Его гладкий, белый, выпуклый лоб и строгая линия густых черных бровей над темными, большими глазами как будто свидетельствовали о трогательном раннем жизненном опыте, о столкновении с трудной и горькой стороной жизни. Но рот его, так беззаботно болтающий и смеющийся, выдавал его юный возраст. Губы его были влажными, подвижными и чувственными. Легкомысленная болтовня его противоречила печальному выражению глаз.
Гладкий высокий лоб был обрамлен волнистыми каштановыми волосами. Изящная голова возвышалась на несколько длинноватой шее, которая в свою очередь покоилась на узких и немного сутулых плечах. Владимир, угловато-изящный паж, передвигался на длинных и тонких ногах с нелепым и величавым достоинством птицы страуса. Серьезно-насмешливую болтовню свою он сопровождал неловкими и в то же время грациозными жестами, которые подчеркивали красоту его тонких, изящных рук. Бросались в глаза и его маленькие, безукоризненной формы уши. Как две нежные и хрупкие раковины, они выглядывали из-под густых темных волос.

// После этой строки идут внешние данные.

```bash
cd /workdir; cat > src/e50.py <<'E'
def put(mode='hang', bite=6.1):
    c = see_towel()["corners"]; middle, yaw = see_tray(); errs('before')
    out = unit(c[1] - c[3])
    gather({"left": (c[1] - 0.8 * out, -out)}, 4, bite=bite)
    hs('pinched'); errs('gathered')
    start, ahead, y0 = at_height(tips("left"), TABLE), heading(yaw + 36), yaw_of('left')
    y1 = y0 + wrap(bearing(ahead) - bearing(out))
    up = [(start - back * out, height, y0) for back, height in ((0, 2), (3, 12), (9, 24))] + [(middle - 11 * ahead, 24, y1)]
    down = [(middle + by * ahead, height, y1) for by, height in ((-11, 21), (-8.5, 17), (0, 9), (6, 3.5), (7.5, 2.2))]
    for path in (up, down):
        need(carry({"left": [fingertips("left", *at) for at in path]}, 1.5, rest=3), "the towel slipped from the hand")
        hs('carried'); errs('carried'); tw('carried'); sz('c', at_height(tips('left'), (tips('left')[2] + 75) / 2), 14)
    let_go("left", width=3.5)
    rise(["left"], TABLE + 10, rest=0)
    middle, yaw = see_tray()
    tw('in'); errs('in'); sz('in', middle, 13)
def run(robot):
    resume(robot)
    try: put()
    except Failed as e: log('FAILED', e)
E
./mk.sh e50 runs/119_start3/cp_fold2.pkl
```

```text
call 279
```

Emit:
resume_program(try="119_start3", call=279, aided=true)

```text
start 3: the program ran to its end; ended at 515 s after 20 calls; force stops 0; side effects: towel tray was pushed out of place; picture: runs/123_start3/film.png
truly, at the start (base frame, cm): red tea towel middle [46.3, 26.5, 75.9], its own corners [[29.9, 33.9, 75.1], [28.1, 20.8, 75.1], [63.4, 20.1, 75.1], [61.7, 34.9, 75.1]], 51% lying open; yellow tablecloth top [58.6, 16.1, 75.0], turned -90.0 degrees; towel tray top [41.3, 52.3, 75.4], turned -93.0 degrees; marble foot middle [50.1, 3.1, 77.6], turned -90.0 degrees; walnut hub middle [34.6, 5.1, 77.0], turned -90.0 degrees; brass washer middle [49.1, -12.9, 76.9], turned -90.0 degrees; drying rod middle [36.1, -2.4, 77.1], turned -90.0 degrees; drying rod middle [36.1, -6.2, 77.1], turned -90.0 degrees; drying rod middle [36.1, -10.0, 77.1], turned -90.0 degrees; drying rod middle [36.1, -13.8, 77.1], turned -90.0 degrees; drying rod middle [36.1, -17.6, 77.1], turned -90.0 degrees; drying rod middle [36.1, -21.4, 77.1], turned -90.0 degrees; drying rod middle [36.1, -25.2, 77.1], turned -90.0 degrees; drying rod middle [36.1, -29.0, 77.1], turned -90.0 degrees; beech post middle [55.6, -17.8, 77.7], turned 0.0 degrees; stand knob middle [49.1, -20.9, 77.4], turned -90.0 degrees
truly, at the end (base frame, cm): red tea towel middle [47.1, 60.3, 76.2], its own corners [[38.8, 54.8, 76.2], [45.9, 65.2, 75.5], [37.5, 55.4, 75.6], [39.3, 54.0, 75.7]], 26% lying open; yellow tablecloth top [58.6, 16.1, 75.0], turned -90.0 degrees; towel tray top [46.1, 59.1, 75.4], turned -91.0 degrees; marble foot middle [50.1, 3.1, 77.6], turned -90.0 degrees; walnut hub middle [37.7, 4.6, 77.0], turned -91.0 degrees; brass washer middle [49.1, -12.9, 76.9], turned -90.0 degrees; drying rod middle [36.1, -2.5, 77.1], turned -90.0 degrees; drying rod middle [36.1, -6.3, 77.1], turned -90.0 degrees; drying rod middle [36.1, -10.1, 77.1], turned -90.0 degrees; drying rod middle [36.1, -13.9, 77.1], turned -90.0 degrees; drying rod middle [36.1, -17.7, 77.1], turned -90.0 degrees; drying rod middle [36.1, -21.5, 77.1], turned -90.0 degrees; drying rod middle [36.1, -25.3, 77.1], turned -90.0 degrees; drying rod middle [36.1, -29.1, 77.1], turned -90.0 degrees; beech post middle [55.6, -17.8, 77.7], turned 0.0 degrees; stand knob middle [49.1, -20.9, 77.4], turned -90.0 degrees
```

Юный Владимир отличался любовью к прекрасному и пытливым умом. Он много читал и с удовольствием обсуждал книги с приятелями или со взрослыми. Он разбирался не только в русской, но отчасти и в классической, и в современной французской и немецкой литературе. Он был знаком с большинством популярных изданий, в некоторых случаях даже с оригиналами научных трудов, теории которых в то время были основной темой дискуссий в образованных кругах. В разговоре он любил цитировать Дарвина, Маркса и Гегеля. Он интересовался как общественными вопросами, так и вопросами эстетическими, мог поддержать разговор и о нигилистах, и о программной музыке, был знаком с историей искусств, играл на фортепиано и немного рисовал.
Разумеется, он был поклонником Вагнера. Это не мешало ему восхищаться классиками русской музыки, прежде всего Глинкой и «Могучей кучкой» во главе с Римским-Корсаковым. Это не мешало ему считать своего знаменитого родственника Петра Ильича Чайковского важнейшей для русской музыки фигурой и величайшим композитором своего времени.